Oseltamivir inhibition of IAV replication in bioprinted lung models. The A549 cells were printed on top of a base containing THP-1 cells and NHLFb (fibroblasts). Additionally, constructs containing only NHLFb and THP-1 cells were printed (- A549). The printed constructs were cultured for 21 days.
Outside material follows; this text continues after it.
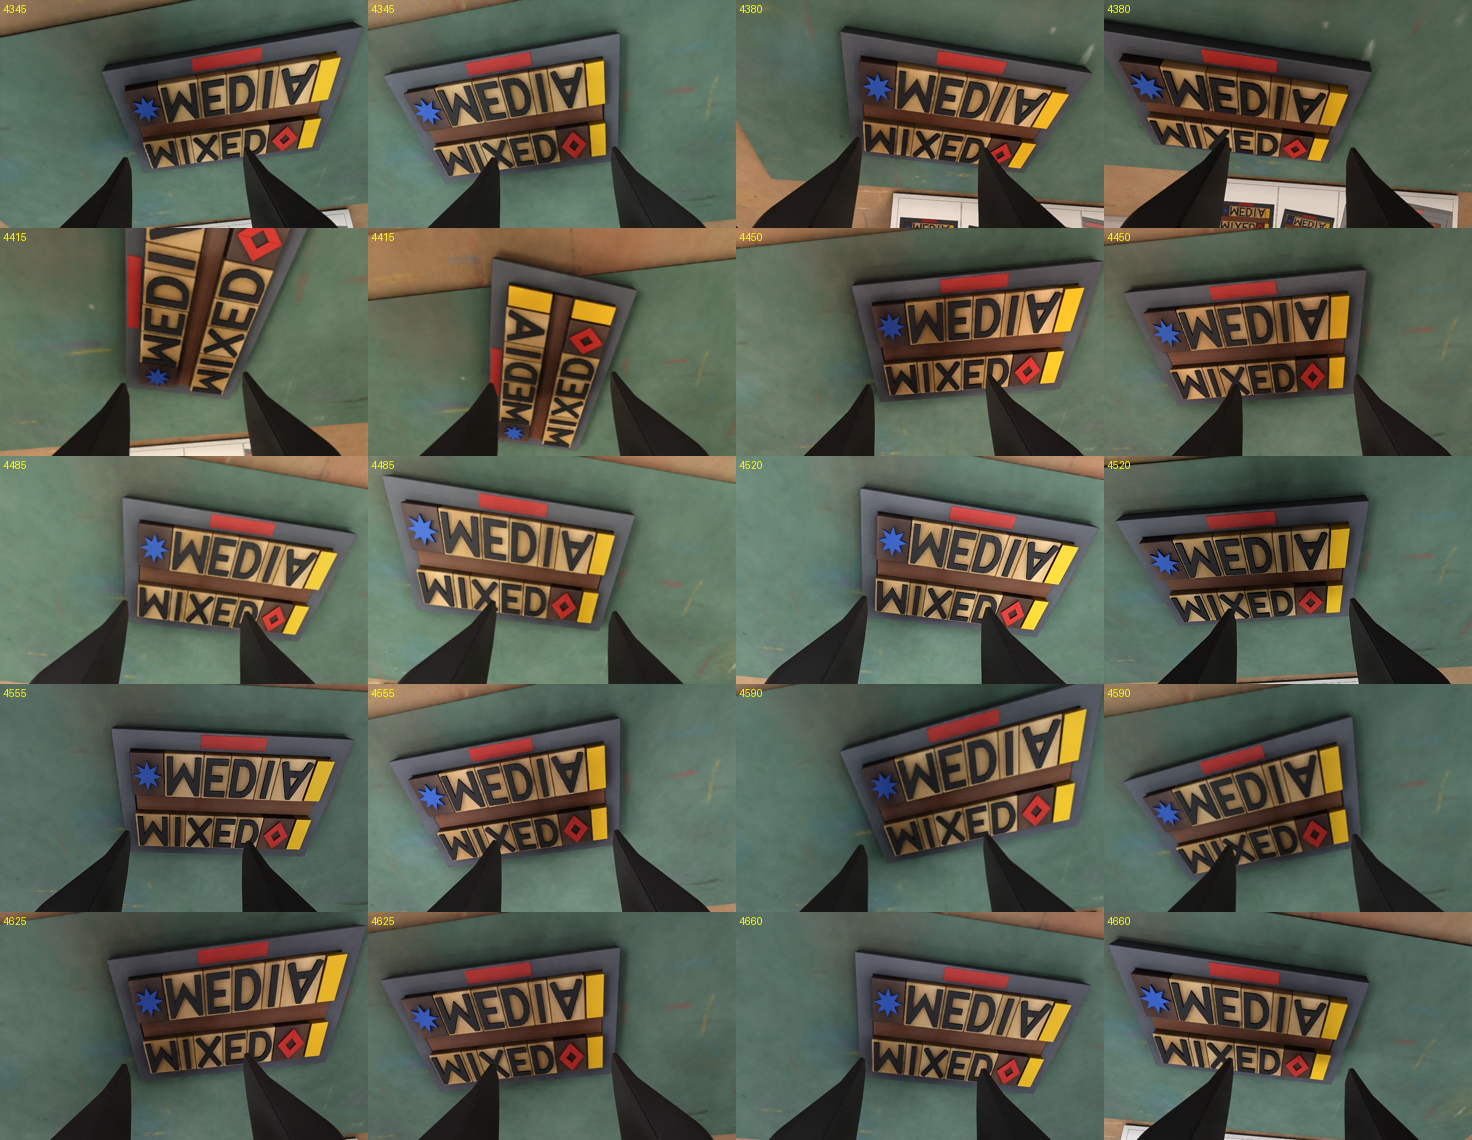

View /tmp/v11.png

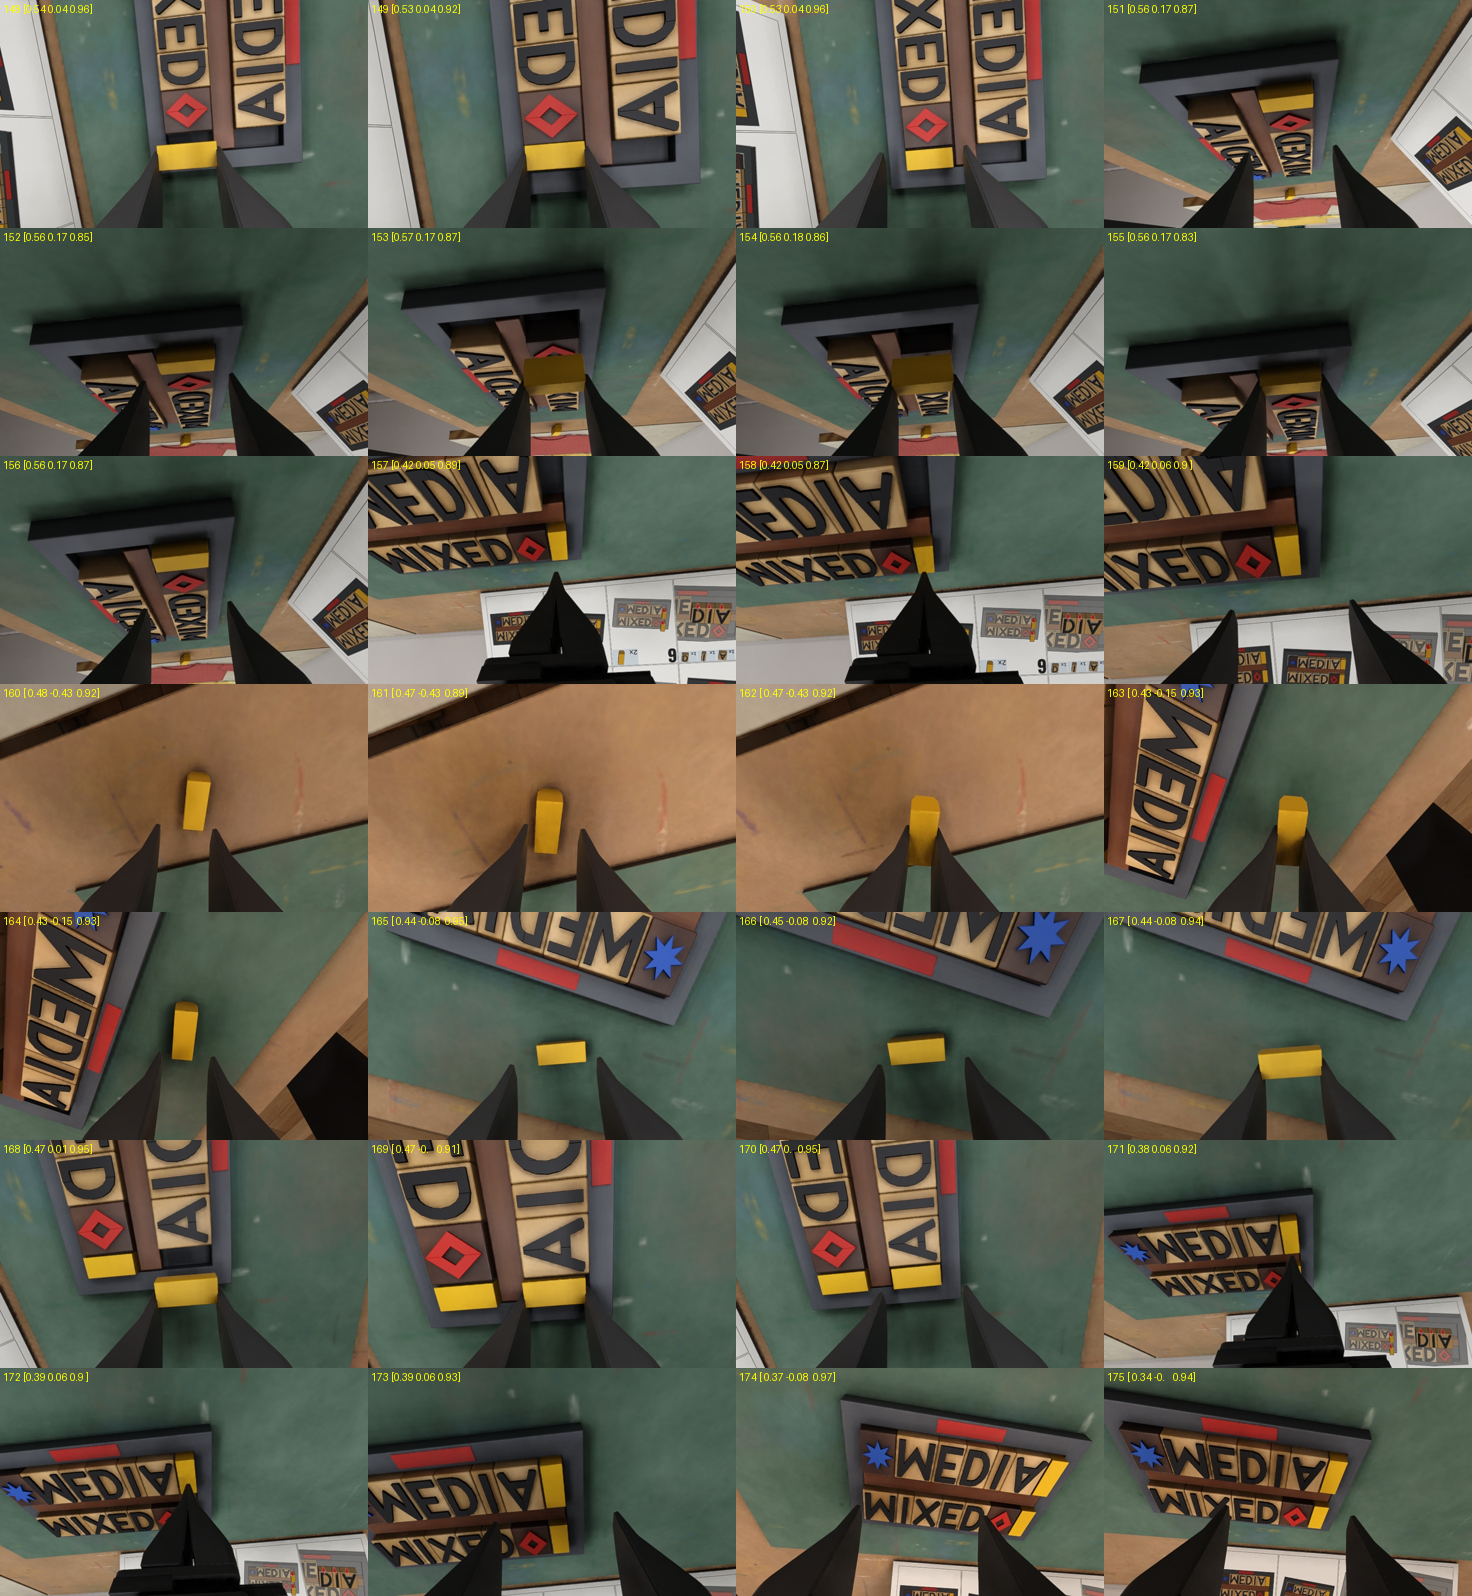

For maturation of THP-1 cells towards macrophage-like cells, constructs were treated with 200 ng/mL PMA for 24 h. (A,B) After a further 48 h, constructs were infected with 4 × 10⁵ PFU/mL of human IAV [H3N2] and treated with different concentrations of oseltamivir. (A) Supernatants were taken 1, 16, 24 and 48 h post infection and titrated on MDCKII cells to determine IAV titers. (B) Centrifuged supernatants 48 h post IAV infection were assayed for release of IL-29 by enzyme-linked immune assays. Results are shown as mean ± SEM of three independent experiments. * p ≤ 0.05; ** p ≤ 0.01; *** p ≤ 0.001. (C) Immunohistochemical analysis of IAV infection. Constructs were infected with 1 × 10⁶ PFU/mL of IAV for 24 h. Afterwards, samples were fixed and stained for viral nucleoprotein (red) and nuclei (DAPI, blue). Staining was analyzed by fluorescence microscopy. Scale bar: 200 µm.